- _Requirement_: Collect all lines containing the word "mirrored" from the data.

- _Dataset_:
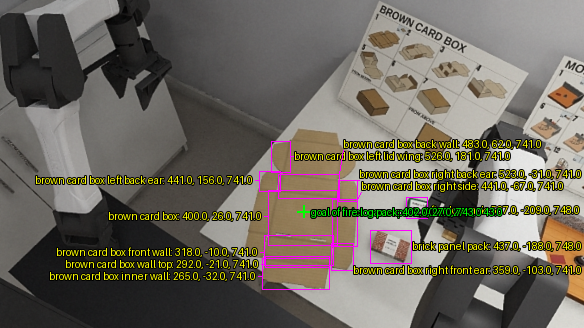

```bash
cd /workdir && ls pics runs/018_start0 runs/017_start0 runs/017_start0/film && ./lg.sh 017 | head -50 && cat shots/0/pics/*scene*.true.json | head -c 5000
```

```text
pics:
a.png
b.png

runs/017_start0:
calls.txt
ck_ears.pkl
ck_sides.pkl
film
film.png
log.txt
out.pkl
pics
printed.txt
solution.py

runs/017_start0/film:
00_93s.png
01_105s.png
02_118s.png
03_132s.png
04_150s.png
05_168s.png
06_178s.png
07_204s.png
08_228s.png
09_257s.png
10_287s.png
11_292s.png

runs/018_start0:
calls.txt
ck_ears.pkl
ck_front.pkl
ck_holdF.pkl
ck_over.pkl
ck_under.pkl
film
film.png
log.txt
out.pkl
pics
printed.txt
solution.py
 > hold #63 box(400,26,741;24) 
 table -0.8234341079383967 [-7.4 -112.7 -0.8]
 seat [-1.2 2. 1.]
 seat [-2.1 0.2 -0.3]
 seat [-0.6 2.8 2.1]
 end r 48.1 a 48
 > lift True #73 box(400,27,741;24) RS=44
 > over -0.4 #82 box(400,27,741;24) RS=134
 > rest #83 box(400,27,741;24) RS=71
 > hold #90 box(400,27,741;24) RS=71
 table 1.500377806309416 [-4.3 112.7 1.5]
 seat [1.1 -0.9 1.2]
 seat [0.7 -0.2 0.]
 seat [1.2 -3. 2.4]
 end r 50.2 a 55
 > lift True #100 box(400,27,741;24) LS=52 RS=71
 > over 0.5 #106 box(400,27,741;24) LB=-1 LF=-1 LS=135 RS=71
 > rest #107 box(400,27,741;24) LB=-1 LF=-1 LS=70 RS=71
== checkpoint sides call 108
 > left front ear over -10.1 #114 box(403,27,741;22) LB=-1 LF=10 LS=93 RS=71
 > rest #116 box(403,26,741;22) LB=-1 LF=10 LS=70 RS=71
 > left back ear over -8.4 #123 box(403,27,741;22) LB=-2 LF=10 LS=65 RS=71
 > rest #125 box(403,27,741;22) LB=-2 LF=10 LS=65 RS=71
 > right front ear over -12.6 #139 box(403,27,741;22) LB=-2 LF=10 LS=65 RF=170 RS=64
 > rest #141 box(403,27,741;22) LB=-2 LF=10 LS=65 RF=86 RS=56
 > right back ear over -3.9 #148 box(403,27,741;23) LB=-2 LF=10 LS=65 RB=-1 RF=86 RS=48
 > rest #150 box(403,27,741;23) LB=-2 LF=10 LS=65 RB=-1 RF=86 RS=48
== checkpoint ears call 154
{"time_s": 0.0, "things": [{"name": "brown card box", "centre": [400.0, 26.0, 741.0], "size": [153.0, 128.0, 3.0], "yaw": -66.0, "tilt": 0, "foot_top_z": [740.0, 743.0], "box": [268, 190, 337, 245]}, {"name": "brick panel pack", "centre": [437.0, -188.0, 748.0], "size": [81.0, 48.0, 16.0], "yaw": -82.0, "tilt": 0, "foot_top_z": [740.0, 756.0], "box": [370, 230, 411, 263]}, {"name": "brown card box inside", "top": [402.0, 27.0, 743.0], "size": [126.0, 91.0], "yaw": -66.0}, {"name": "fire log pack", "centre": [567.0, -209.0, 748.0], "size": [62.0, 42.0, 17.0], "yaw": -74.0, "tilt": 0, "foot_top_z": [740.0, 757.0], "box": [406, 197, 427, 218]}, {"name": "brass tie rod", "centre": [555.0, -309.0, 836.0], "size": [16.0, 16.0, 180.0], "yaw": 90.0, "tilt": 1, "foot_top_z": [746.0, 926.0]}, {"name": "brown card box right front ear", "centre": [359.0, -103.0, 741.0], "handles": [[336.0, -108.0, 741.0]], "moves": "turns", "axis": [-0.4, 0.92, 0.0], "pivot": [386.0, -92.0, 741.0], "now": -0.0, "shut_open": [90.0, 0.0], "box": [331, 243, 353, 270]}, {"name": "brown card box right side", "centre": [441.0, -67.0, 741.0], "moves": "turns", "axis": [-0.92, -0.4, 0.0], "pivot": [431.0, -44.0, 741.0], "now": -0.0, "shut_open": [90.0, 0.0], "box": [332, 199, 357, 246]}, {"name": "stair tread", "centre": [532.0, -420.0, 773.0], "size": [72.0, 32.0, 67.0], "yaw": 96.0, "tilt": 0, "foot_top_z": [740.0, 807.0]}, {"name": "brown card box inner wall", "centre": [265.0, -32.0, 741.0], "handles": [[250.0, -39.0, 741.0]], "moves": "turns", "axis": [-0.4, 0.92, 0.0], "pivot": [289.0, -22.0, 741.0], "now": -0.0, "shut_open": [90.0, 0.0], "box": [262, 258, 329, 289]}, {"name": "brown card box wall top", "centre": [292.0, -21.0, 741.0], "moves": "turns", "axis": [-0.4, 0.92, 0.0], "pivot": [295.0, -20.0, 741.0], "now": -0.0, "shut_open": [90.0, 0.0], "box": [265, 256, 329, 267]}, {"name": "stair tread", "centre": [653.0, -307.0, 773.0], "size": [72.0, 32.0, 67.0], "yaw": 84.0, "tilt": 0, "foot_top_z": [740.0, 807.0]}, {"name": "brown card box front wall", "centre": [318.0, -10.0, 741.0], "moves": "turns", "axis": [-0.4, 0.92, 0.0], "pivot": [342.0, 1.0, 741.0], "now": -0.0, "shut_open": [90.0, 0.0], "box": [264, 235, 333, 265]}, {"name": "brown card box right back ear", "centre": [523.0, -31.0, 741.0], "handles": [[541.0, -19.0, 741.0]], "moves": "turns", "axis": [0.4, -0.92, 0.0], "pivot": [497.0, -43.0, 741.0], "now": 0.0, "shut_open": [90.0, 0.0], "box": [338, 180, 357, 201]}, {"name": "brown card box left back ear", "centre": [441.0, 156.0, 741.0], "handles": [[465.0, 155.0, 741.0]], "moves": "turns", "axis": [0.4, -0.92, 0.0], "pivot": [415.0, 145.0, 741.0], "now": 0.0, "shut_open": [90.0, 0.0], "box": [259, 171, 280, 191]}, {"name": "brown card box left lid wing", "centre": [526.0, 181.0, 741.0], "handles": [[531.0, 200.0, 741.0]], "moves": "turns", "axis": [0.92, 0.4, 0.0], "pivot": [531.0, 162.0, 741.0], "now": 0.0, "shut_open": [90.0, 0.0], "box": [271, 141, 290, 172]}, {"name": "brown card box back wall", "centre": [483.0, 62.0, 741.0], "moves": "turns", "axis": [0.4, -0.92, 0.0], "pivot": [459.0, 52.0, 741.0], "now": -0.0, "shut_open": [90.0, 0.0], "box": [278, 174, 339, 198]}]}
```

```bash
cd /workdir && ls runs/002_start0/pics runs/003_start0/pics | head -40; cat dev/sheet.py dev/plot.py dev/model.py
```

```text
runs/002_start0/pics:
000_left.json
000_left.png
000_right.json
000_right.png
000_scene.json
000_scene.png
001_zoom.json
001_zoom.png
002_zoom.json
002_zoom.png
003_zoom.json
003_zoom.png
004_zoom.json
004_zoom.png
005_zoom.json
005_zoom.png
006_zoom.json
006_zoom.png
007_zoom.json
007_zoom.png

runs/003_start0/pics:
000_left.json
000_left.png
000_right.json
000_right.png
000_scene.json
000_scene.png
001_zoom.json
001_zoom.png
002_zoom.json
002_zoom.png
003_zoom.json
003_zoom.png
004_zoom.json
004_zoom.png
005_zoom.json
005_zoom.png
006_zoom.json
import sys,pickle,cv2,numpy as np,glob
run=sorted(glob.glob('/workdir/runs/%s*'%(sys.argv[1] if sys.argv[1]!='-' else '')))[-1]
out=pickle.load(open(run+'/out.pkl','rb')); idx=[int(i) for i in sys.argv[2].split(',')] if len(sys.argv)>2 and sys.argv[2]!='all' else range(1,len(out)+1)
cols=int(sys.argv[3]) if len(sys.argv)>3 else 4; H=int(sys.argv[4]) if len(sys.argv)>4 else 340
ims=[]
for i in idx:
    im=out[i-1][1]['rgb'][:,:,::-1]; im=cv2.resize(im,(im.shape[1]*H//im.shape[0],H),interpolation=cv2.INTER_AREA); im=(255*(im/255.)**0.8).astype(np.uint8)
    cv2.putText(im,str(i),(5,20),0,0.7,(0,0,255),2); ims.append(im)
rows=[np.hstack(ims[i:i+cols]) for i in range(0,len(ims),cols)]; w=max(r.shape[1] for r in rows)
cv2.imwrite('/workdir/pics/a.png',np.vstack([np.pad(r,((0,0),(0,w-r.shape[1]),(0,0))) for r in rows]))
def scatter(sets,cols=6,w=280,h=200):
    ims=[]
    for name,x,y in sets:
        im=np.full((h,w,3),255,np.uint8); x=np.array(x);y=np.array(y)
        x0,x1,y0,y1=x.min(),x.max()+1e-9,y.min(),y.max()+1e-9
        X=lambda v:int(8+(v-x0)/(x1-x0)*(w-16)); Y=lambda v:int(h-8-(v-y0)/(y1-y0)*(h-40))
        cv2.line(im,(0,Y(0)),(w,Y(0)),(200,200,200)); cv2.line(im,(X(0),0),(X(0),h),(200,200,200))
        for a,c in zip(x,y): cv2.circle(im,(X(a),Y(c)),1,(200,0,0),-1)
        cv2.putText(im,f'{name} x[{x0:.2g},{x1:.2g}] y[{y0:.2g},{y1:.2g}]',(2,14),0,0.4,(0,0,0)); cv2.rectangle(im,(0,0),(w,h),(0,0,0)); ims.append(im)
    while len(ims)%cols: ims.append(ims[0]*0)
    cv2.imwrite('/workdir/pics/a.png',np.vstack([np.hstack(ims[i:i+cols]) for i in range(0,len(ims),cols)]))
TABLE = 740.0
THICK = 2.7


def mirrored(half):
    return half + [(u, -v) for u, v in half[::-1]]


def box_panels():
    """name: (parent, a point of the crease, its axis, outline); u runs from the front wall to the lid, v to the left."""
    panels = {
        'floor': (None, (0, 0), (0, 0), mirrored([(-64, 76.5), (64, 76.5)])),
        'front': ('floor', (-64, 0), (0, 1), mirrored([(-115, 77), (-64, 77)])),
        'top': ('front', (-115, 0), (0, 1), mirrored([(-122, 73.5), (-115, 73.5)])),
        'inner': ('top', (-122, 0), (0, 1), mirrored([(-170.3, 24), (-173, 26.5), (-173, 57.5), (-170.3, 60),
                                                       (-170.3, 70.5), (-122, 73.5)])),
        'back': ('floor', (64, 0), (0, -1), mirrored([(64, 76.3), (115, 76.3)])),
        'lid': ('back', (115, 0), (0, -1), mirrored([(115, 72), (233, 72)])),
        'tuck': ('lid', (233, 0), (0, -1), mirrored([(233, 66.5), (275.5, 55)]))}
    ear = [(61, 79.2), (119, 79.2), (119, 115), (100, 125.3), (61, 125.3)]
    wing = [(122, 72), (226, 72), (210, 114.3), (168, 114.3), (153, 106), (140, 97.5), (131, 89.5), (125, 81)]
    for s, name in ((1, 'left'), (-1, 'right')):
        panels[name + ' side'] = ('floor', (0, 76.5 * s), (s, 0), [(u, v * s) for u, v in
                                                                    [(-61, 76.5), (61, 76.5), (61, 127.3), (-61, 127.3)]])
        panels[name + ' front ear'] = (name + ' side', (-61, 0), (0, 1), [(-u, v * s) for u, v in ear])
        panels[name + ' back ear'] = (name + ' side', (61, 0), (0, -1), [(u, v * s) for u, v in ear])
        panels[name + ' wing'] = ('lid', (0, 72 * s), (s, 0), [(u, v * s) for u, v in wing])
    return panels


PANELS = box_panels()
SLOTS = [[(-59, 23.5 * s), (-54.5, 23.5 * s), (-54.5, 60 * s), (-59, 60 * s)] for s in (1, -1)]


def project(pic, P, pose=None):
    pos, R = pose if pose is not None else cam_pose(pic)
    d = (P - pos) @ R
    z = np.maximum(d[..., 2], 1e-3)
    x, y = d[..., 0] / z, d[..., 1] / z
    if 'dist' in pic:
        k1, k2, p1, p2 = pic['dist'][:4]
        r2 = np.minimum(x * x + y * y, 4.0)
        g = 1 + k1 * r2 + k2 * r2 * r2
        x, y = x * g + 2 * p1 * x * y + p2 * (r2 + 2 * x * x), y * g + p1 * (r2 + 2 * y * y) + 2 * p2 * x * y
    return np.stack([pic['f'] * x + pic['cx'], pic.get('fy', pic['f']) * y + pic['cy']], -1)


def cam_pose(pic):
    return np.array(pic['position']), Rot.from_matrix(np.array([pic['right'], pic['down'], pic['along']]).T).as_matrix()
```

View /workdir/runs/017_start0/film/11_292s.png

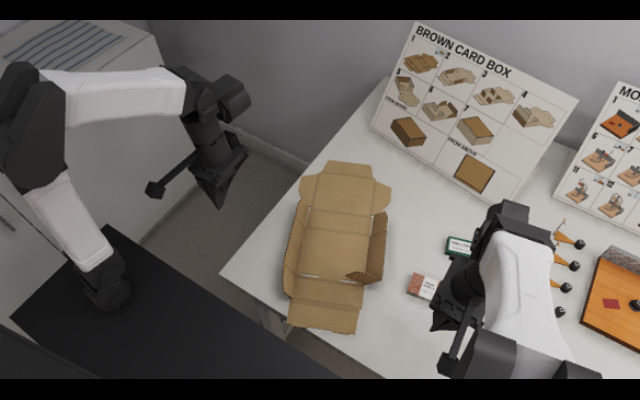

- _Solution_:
def mirrored(half):
        'floor': (None, (0, 0), (0, 0), mirrored([(-64, 76.5), (64, 76.5)])),
        'front': ('floor', (-64, 0), (0, 1), mirrored([(-115, 77), (-64, 77)])),
        'top': ('front', (-115, 0), (0, 1), mirrored([(-122, 73.5), (-115, 73.5)])),
        'inner': ('top', (-122, 0), (0, 1), mirrored([(-170.3, 24), (-173, 26.5), (-173, 57.5), (-170.3, 60),
        'back': ('floor', (64, 0), (0, -1), mirrored([(64, 76.3), (115, 76.3)])),
        'lid': ('back', (115, 0), (0, -1), mirrored([(115, 72), (233, 72)])),
        'tuck': ('lid', (233, 0), (0, -1), mirrored([(233, 66.5), (275.5, 55)]))}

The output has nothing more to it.